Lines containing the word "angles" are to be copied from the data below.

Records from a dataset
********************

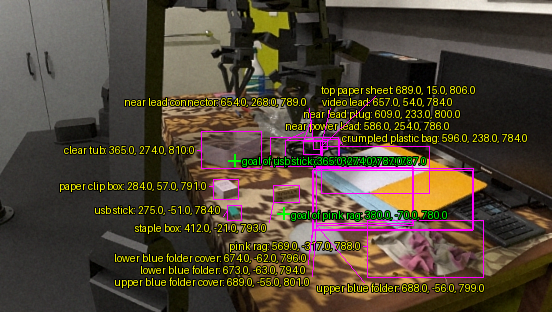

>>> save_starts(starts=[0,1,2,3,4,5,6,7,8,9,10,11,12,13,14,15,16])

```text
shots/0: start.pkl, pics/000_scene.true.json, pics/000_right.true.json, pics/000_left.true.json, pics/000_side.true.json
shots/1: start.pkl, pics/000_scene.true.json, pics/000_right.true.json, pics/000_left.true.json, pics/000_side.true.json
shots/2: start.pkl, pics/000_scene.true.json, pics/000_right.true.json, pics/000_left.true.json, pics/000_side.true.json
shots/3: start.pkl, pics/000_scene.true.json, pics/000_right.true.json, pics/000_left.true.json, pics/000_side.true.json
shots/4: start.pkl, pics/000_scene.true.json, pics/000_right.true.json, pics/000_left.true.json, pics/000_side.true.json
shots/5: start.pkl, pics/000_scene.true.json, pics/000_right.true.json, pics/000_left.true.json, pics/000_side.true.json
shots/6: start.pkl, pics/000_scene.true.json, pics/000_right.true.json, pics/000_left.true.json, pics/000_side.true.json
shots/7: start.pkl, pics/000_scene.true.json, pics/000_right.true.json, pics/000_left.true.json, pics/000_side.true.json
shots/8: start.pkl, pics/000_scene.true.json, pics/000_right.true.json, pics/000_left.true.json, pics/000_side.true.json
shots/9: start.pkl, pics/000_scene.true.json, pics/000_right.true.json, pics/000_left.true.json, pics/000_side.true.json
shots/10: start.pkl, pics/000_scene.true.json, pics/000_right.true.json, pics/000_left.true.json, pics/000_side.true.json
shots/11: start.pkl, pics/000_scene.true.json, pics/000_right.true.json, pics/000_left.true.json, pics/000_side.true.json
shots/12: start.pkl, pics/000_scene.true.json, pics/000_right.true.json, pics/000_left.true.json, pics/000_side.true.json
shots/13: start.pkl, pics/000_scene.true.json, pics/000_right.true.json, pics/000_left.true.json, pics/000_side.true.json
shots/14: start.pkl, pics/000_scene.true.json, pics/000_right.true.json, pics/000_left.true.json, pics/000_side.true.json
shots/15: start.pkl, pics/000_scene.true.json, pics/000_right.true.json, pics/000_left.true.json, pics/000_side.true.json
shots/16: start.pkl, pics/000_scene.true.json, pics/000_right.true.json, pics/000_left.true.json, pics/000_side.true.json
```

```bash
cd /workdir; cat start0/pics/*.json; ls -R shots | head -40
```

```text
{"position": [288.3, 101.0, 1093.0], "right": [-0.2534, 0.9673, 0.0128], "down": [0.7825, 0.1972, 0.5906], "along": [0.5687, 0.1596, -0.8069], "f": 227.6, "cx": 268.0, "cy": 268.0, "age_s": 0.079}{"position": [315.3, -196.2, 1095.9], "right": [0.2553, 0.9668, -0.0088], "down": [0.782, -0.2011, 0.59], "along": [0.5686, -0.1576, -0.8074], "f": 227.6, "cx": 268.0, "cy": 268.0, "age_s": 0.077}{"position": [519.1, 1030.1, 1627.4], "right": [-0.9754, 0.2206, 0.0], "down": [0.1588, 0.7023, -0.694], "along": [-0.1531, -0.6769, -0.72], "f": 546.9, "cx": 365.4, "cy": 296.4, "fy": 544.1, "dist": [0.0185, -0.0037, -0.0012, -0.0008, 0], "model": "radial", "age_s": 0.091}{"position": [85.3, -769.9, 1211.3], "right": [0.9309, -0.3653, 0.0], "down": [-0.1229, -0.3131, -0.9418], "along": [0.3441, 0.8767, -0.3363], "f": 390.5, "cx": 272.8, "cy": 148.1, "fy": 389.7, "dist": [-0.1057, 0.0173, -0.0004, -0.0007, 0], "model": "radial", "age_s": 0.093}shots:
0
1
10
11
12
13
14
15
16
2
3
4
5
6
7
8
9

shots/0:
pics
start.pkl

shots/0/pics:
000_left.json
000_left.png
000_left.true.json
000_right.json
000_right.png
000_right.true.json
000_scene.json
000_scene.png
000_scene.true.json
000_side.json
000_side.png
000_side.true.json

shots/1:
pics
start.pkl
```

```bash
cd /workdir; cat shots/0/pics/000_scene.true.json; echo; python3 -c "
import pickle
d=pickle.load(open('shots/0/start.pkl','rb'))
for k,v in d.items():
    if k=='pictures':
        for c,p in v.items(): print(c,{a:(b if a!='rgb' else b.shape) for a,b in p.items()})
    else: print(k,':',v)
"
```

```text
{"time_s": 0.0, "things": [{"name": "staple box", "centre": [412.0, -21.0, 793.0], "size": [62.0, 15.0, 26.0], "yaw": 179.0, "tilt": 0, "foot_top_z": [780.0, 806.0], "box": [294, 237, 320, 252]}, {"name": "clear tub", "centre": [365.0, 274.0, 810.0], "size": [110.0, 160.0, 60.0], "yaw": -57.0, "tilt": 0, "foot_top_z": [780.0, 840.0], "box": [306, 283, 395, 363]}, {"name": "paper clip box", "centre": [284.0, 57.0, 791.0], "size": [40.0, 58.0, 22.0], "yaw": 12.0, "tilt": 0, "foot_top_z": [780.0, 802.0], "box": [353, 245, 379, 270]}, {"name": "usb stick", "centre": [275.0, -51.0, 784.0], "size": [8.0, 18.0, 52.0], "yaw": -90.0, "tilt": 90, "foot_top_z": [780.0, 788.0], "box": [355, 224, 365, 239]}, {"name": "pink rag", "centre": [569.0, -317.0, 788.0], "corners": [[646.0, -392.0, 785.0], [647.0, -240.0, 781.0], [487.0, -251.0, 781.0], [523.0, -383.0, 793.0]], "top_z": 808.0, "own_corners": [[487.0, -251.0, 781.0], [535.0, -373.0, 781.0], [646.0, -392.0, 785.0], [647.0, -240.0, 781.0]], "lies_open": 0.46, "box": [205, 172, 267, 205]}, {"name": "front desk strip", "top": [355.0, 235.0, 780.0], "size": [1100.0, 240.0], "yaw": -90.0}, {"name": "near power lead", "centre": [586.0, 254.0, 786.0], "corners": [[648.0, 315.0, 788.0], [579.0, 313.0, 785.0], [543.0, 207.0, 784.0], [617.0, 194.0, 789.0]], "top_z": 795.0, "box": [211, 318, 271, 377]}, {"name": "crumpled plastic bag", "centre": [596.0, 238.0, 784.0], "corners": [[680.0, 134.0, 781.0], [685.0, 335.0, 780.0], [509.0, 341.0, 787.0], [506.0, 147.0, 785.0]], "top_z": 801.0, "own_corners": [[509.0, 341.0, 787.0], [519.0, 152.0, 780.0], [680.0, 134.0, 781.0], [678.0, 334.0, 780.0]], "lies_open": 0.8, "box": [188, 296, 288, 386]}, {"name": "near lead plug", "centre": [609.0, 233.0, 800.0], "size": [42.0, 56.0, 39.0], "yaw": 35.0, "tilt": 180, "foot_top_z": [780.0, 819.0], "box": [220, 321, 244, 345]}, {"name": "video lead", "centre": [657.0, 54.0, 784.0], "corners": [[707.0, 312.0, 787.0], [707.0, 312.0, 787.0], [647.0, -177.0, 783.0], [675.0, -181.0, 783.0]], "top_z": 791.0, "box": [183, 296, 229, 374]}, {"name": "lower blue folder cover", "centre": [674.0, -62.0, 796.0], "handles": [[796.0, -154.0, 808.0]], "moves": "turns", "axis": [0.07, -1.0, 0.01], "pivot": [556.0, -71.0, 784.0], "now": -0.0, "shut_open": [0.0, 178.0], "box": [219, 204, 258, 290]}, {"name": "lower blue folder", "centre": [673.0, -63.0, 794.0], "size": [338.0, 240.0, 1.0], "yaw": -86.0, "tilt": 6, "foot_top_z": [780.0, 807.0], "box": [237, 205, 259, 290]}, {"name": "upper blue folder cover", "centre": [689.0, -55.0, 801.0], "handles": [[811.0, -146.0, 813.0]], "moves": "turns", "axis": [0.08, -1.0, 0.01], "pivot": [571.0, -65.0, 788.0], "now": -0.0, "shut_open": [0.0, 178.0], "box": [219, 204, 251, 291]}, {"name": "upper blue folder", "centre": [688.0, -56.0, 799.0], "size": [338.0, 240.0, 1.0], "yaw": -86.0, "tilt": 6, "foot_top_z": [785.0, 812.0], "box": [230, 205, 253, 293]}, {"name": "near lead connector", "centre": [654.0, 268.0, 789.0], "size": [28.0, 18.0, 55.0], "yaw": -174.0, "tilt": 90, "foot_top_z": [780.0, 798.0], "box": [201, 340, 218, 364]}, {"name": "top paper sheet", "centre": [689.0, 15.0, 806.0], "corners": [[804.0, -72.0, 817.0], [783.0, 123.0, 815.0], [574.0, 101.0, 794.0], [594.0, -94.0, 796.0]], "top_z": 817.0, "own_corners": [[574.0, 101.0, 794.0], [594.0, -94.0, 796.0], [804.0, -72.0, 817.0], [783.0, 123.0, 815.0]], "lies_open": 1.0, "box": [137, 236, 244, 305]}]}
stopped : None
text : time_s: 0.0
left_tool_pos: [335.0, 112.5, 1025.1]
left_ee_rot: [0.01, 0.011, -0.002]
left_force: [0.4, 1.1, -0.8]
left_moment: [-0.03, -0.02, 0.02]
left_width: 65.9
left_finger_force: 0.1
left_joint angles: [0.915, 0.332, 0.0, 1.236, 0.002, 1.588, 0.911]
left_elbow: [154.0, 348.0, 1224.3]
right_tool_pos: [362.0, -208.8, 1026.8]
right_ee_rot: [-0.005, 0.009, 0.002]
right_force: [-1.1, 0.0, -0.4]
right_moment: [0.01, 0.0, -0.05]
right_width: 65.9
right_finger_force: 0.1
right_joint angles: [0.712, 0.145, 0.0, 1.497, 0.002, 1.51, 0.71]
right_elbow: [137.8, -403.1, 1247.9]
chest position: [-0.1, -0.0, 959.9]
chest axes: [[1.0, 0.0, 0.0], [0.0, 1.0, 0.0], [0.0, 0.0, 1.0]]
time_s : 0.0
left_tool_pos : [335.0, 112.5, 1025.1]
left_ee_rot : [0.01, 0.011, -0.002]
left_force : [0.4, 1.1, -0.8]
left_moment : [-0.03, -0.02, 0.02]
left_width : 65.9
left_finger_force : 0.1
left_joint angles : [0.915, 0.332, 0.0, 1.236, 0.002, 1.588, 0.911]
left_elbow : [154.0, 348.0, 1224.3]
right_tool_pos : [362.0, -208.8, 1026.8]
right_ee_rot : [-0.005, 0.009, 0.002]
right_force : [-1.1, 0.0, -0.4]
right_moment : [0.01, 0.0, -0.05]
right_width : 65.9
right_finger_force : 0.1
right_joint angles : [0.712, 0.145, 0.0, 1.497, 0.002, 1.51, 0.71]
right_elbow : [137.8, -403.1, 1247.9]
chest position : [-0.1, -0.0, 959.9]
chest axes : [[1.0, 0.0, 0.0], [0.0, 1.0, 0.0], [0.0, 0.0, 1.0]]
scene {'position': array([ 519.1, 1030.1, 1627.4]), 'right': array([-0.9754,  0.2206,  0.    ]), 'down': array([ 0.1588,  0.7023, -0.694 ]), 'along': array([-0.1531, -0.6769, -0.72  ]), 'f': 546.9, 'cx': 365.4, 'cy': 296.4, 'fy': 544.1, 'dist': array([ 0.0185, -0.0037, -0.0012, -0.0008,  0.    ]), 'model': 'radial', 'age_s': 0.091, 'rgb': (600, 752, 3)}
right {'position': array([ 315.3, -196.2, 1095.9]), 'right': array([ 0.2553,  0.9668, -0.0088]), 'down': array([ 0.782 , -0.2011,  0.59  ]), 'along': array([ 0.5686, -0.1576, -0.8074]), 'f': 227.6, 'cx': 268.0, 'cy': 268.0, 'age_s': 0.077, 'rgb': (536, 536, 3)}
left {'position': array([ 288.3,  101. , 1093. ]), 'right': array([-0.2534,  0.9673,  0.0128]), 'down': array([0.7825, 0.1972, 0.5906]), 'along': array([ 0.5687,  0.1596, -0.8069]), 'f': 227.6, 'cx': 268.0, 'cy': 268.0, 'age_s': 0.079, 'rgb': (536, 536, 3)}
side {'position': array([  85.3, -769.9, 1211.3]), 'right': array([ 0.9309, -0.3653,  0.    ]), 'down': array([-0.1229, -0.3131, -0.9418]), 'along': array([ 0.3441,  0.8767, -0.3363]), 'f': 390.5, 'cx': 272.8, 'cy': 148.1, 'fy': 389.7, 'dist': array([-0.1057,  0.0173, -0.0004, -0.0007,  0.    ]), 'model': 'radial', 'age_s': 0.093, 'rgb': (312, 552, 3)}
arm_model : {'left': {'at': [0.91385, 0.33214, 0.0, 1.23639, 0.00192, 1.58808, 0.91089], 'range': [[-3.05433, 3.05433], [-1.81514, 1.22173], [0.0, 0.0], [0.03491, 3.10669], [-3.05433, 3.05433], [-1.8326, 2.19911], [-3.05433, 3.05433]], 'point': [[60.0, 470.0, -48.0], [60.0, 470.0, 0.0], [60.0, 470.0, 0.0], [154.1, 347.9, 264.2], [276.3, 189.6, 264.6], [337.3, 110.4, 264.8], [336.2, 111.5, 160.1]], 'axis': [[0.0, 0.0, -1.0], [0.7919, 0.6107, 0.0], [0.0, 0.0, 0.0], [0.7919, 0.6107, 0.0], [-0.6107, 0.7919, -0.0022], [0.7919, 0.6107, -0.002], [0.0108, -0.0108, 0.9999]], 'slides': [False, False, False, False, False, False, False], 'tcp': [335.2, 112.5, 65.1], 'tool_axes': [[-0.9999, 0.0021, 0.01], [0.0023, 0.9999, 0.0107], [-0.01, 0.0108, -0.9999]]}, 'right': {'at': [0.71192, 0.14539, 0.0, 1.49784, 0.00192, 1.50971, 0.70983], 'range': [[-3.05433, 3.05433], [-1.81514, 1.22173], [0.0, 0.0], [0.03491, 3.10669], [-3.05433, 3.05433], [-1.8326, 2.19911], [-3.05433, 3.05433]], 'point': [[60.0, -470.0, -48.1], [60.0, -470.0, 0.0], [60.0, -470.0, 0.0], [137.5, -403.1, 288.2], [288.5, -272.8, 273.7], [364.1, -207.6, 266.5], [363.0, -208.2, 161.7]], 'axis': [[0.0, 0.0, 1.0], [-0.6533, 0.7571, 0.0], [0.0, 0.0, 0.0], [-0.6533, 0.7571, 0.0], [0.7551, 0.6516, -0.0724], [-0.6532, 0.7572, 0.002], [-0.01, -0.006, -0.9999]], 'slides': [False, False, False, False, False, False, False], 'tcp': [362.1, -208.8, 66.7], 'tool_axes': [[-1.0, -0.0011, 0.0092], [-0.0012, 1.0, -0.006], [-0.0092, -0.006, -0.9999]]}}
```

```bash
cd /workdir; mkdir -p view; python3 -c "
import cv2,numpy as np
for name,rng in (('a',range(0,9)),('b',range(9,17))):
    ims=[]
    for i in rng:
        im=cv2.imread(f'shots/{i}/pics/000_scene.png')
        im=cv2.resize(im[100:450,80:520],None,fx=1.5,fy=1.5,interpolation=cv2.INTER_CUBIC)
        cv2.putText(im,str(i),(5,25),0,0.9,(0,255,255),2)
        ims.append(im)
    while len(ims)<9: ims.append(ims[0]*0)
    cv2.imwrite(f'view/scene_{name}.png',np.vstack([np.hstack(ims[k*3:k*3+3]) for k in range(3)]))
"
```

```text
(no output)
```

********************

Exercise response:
left_joint angles: [0.915, 0.332, 0.0, 1.236, 0.002, 1.588, 0.911]
right_joint angles: [0.712, 0.145, 0.0, 1.497, 0.002, 1.51, 0.71]
left_joint angles : [0.915, 0.332, 0.0, 1.236, 0.002, 1.588, 0.911]
right_joint angles : [0.712, 0.145, 0.0, 1.497, 0.002, 1.51, 0.71]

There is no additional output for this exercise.